Выбрать главу

Матросы довольны были моей беседой. Они отвели меня в какую-то директорскую каюту, из трех отделений, где имелась даже особая ванна, и отдали ее в мое распоряжение на ночлег.

На другой день, вечером, в огромном зале инженерного училища я должен был прочитать лекцию. Я остановился на большевизме, в свете ницшеанской философии, но, правду сказать, поставленную мною кверху ногами. Мне казалось, и до сих пор кажется, что применение к большевизму ницшеанства — наиболее подходящая его философия.

Перед началом лекции я был приглашен к Кронсовет. Мне оказали честь, отведя место на трибуне, у президиума, и я, в кратком слове приветствуя Кронштадт, высказал несколько пространнее о грядущем коммунизме то, что намечено было мною в беседе с матросами «Народовольца».

Состав Кронсовета был в партийном отношении преимущественно эс-эровский. Но в то военное время еще не — обострялись партийные расхождения, по крайней мере в Кронштадте. Масса матросов, причисляя себя в эс-эрам, благодаря производившейся усердной агитации партийных работников, не отделяли себя в то же время от большевиков, и, когда мною было произнесено с трибуны Кронсовета, что очень скоро разовьется, если уже не развивается, над русскою страною, в первую голову, коммунистическое знамя, в рядах членов совета произошло движение, и эти слова были встречены рукоплесканиями, и только часть депутатов хранила молчание.

Голос у меня небольшой, и меня страшила колоссальность зала. Афиши были развешены только утром, но публики, тем не менее, было много. Зато погода с утра и до полночи неистовствовала. Это был настоящий шторме Только Виктор Гюго мог бы передать переливы громов, ураганных раскатов и стоны и вой бури, которая, как шутили матросы, тоже прилетела послушать, что я буду говорить о большевизме.

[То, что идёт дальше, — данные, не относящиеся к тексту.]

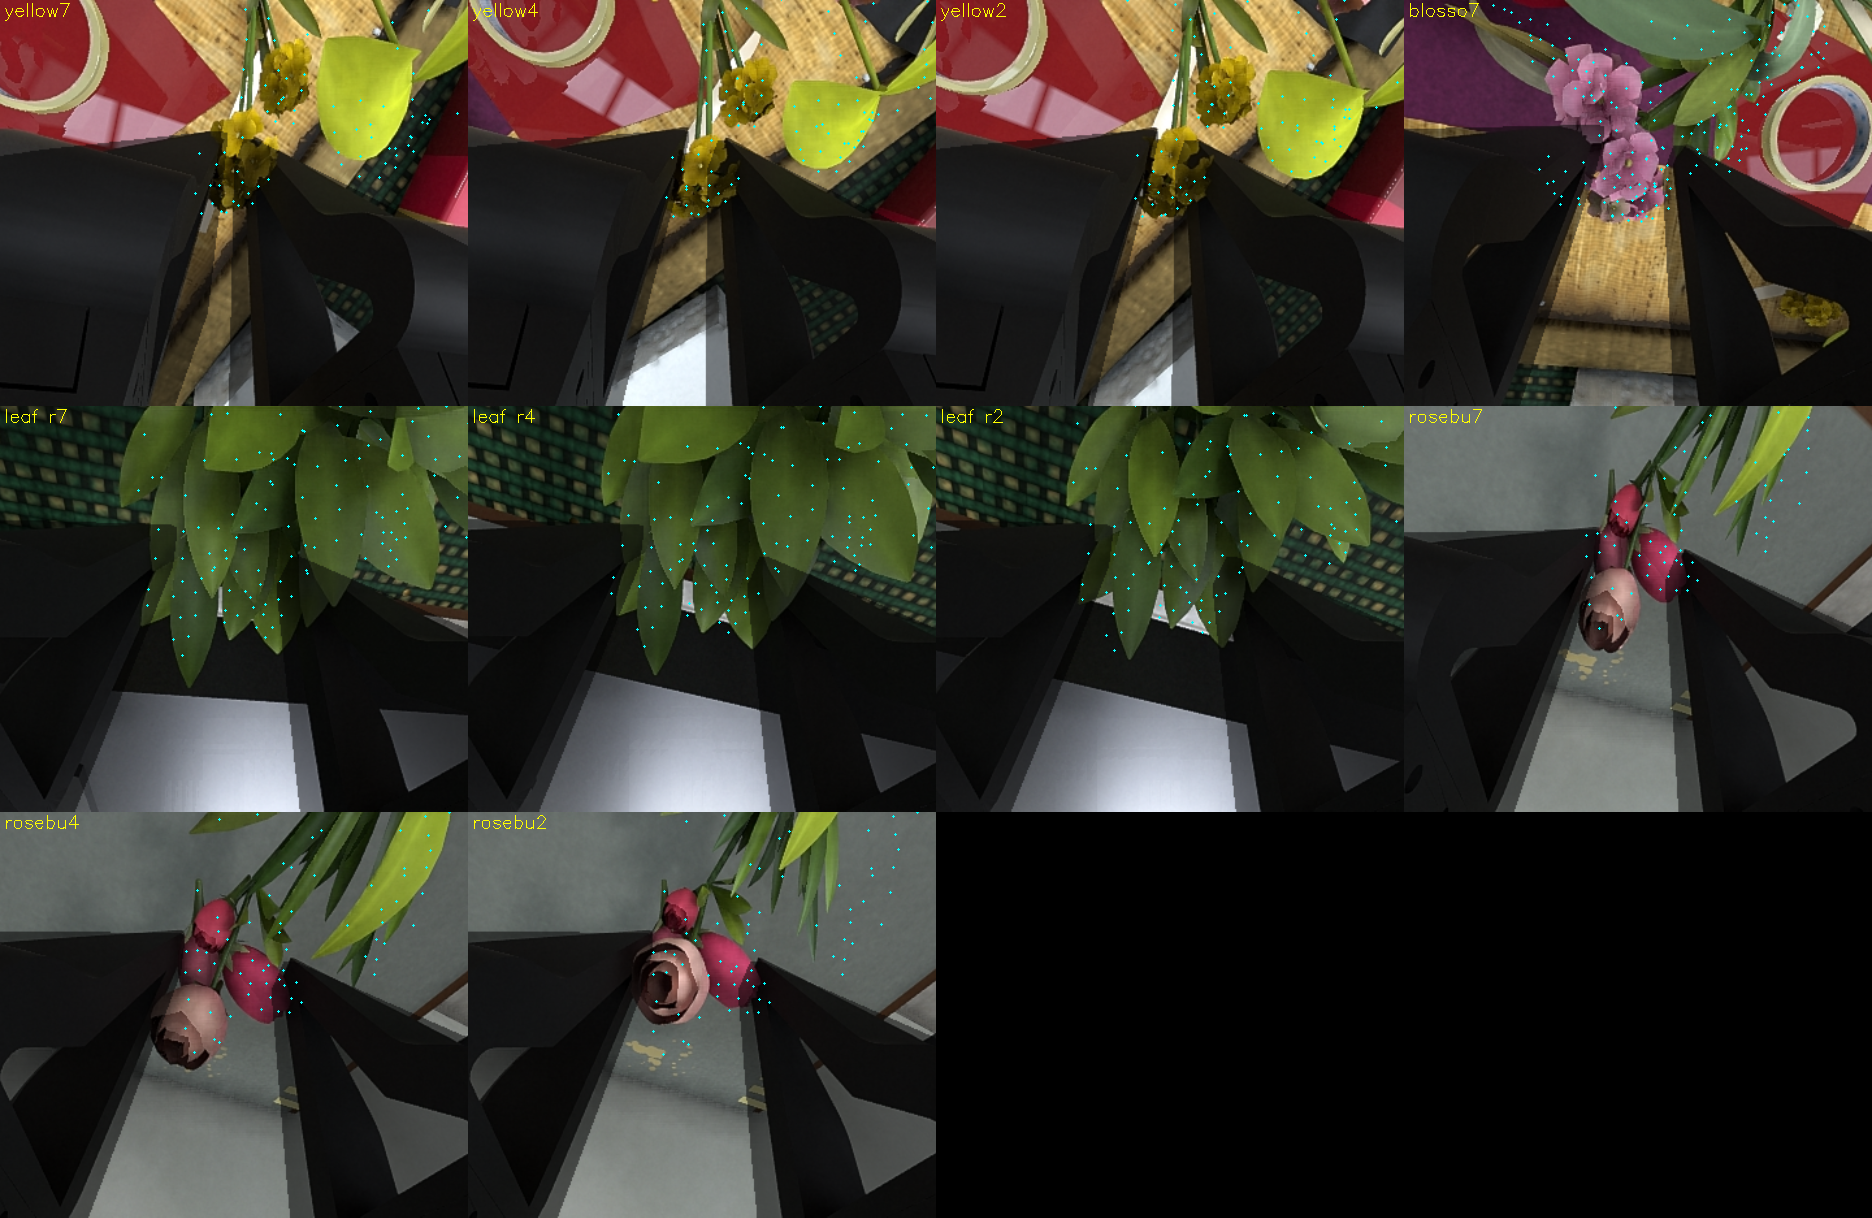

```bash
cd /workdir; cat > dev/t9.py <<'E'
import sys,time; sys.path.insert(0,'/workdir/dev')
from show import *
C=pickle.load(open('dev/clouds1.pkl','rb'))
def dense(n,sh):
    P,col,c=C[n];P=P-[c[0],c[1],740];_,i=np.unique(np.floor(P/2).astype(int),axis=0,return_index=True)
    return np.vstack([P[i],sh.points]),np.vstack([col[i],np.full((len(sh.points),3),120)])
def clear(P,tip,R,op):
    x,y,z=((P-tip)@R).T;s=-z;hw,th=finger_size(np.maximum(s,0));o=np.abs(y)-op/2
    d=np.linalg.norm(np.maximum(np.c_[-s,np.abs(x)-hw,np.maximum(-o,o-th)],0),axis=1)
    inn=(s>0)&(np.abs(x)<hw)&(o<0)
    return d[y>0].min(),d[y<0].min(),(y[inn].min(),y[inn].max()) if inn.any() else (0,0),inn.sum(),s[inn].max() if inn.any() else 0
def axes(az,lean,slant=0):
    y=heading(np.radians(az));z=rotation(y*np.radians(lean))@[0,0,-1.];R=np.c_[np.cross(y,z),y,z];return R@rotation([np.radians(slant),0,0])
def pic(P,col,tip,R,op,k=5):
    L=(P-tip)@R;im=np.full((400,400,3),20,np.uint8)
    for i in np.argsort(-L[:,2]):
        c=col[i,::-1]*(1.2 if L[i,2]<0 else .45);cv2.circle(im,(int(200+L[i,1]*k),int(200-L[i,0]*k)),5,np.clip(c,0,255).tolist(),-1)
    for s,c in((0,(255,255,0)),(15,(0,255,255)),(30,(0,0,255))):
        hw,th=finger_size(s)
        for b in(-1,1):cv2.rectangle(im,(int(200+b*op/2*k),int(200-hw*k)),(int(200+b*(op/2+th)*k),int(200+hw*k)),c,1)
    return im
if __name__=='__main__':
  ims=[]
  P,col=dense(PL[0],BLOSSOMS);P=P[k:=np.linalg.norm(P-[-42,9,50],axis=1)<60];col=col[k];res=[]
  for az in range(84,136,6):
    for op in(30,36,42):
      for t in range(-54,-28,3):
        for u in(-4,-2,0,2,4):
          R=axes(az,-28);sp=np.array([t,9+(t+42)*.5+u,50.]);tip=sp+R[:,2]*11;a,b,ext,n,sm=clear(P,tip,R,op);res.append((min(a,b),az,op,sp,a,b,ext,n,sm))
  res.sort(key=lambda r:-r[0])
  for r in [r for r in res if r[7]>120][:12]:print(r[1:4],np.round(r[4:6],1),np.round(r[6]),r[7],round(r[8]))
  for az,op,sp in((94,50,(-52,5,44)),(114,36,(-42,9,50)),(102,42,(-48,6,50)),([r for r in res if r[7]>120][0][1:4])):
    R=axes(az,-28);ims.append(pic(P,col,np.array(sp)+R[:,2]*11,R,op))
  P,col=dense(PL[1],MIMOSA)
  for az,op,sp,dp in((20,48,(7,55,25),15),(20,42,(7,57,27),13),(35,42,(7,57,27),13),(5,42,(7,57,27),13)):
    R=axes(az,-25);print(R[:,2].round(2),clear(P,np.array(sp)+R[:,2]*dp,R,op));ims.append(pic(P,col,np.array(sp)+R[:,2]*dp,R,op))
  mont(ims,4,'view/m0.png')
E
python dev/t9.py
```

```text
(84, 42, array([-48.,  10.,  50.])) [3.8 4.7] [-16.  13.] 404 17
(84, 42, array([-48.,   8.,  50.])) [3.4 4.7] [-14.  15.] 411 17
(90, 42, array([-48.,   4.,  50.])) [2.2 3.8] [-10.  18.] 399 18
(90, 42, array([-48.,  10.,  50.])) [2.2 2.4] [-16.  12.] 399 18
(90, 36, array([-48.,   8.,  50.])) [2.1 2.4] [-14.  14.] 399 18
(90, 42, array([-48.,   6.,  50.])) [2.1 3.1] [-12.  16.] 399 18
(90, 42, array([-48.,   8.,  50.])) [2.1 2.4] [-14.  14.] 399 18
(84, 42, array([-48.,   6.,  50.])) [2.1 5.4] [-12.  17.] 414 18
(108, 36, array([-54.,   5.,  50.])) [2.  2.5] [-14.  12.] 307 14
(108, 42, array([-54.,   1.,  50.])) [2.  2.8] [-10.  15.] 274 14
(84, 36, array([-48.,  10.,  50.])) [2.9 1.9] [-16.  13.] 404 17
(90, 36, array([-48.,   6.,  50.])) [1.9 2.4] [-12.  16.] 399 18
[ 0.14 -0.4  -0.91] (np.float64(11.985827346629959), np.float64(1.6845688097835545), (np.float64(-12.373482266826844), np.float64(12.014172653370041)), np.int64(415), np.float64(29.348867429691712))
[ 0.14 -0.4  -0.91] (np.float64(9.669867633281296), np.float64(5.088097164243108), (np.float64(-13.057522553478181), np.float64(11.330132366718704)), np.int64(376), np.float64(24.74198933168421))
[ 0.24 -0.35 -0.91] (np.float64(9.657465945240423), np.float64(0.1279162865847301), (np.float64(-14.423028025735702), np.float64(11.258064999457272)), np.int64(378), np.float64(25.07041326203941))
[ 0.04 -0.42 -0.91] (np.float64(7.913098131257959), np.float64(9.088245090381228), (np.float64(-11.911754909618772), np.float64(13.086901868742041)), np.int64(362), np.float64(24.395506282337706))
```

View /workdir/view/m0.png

Три часа с перерывами читал я лекцию и, чем дальше, тем я больше убеждался, что меня слушают, что буря не мешает, а, напротив, как-то поднимает настроение и лектора и слушателей, и что в зале, очевидно, великолепный резонанс. Матросы, сидевшие на последней скамейке, у задней стены, передавали мне потом, к моей великой радости, что ими не было упущено ни одного слова.

Ночью в моей каюте несколько матросов, угощая мня чаем, рассказали мне подробности кронштадтского избиения морских офицеров.

— Может-быть, сгоряча и были убиты немногие, которых следовало бы пощадить, как сохранена была жизнь другим, — говорили они, — но уж очень тяжела была офицерская лапа. Так что не очень разбирали на первых порах. Не выносили, если вдруг заругается, вместо того, чтоб повиниться. Ну, и как вспомнишь товарищей, которых расстреливали… И, оно, конечно, нашими же руками… Эх, единодушия не было у нас!.. Кажется, чего проще, а между тем, бывало, товарищ, которого приговорили к расстрелу, сам просит: цельте, братцы, в сердце, чтобы не мучиться… И мы все это терпели! Адмирал Вирен приказывал честь отдавать его дому — даже его лошади! Ежели по-человечески идешь со своей дамочкой под руку — и вдруг попадешь ему на глаза — тридцать дней ареста!.. Еще у нас тринадцать палачей проживало — так мы их тоже порешили.

Матросы, Щекин и др., между прочим, рассказали мне, что между собою они образовали товарищество, в котором насчитывается уже несколько десятков человек: они не пьют, не курят, не произносят скверных слов и ведут целомудренную жизнь.

— Что же, и выдерживают? — спросил я.

— Пока выдерживаем, друг от друга скрыть не можем, а у нас строго. Мы по глазам узнаем.

В самом деле, лица у них были свежие, чистые, как у девушек.

Странно было видеть и не хотелось верить, что эти прекрасные, добродушные и даже помыслами старающиеся не грешить молодые люди могли собственноручно казнить неугодных им офицеров. Но ведь точно так же и эти погибшие офицеры были тоже «прекрасными» молодыми людьми, многие из них добродушные, светские, влюбчивые и даже сентиментальные юноши; но однако же они, даже не в революционном порыве, а обдуманно, хладнокровно и с сознанием, что это необходимо для благополучия их дворянского класса, били матросов по «мордам», изводили их арестами, расстреливали, и, расстреляв, бросали в море.

И еще особое впечатление произвел на меня в тот приезд Кронштадт: повторяю, он был какой-то новенький, совсем не такой, как раньше, в дореволюционное время, словно ему надо было пролить кровь нескольких сот человек, чтобы обновиться, помолодеть, расцветиться радужными надеждами.

Увы, не бывает бескровных революций, и еще гораздо ужаснее (потому что кровопролитие не приносит плода, а напротив убивает жизнь в зародыше) — контр-революция.